In dieser Zwickmühle entschied sich Bush für Weitermachen wie gehabt. Um den Flurschaden in Florida gering zu halten, hatte er bereits am Freitag eine Anti-Castro-Erklärung veröffentlichen lassen. Die US-Sanktionen gegen Kuba, heißt es darin, seien „nicht nur eine politische Angelegenheit, sondern eine moralische Frage“. Bush hat Anweisung gegeben, dass das seit 40 Jahren bestehende Handelsembargo gegen die Insel strikt eingehalten wird. Mit den „exzessiven und nicht genehmigten Reisen“ von US-Bürgern müsse Schluss sein. Dafür sollen Kubas Dissidenten mit Medikamenten, Lebensmitteln, Faxgeräten und Telefonen versorgt werden. Der anticastristische Propagandasender Radio Martí soll aufgerüstet werden. Konkrete Summen nannte Bush nicht.

Die Dissidenten auf der Insel schlagen ob solcher Vorschläge die Hände über dem Kopf zusammen. Seit Mitte Mai befürchten sie, dass sie von der Hilfe aus den USA erwürgt werden könnten.
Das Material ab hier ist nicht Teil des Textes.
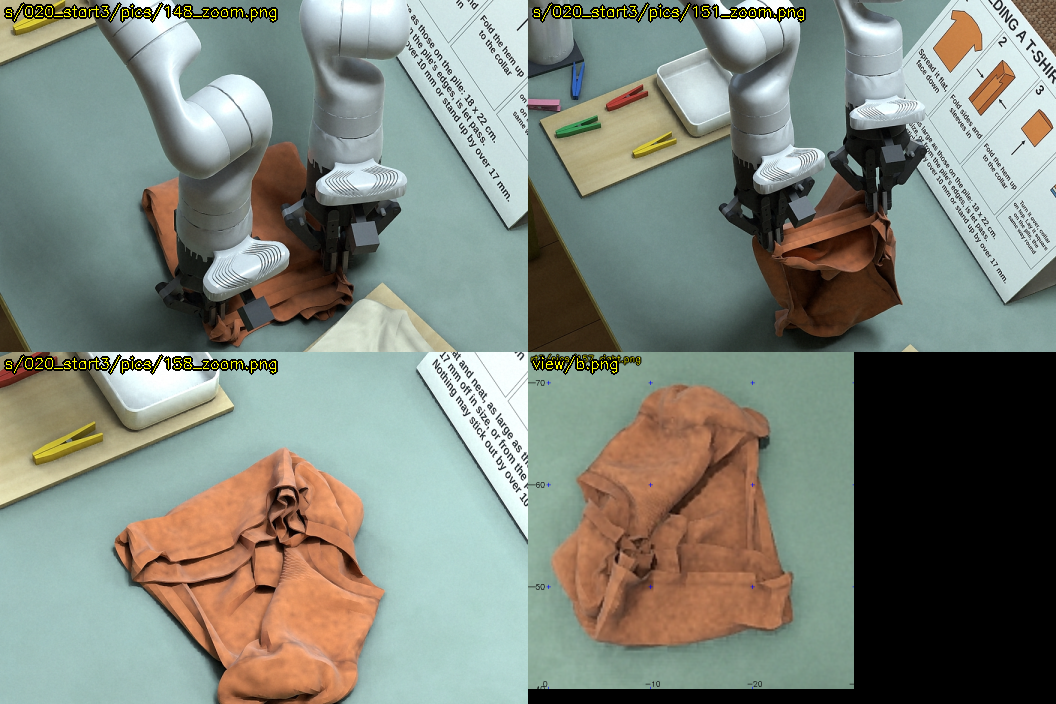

Damals hatten der Republikaner Jesse Helms und der Demokrat Joseph Lieberman eine Gesetzesinitiative in den Senat eingebracht, nach die Castro-Gegner in den kommenden vier Jahren mit bis zu 100 Millionen Dollar unterstützt werden sollen. „Solche Ideen helfen uns überhaupt nicht weiter“, sagt Rafael León vom „Demokratischen Kuba-Projekt“.

León erinnert sich an die beiden Tschechen Ivan Pilip und Jan Bubenik. Der Parlamentsabgeordnete und der ehemalige Studentenführer waren im Januar im Auftrag der US-Organisation „Freedom House“ gekommen und hatten ein Laptop und ein paar Kugelschreiber für Dissidenten im Gepäck. Sie wurden verhaftet und kamen erst nach einem Monat diplomatischen Kleinkriegs wieder frei.

Wenn die Staatssicherheit schon wegen einer solchen Lappalie bereit ist, internationale Verwicklungen in Kauf zu nehmen – was droht den Dissidenten, wenn Bush die Millionen lockermacht? „Es wird mehr Spannungen geben und die Regierung hat wieder einen Vorwand, sich nicht zu ändern“, sagt Elizardo Sánchez, Vorsitzender des „Kubanischen Komitees für Menschenrechte und nationale Versöhnung.“

Die Dissidenten gehen längst davon aus, dass ein friedlicher Übergang zur bürgerlichen Demokratie nur mit Castro möglich ist. Seine Regierung, sagt Sánchez, „ist noch immer außerordentlich populär“. Nur die harten unter den Exilkubanern in Florida und George W. Bush wollen den Alten stürzen sehen.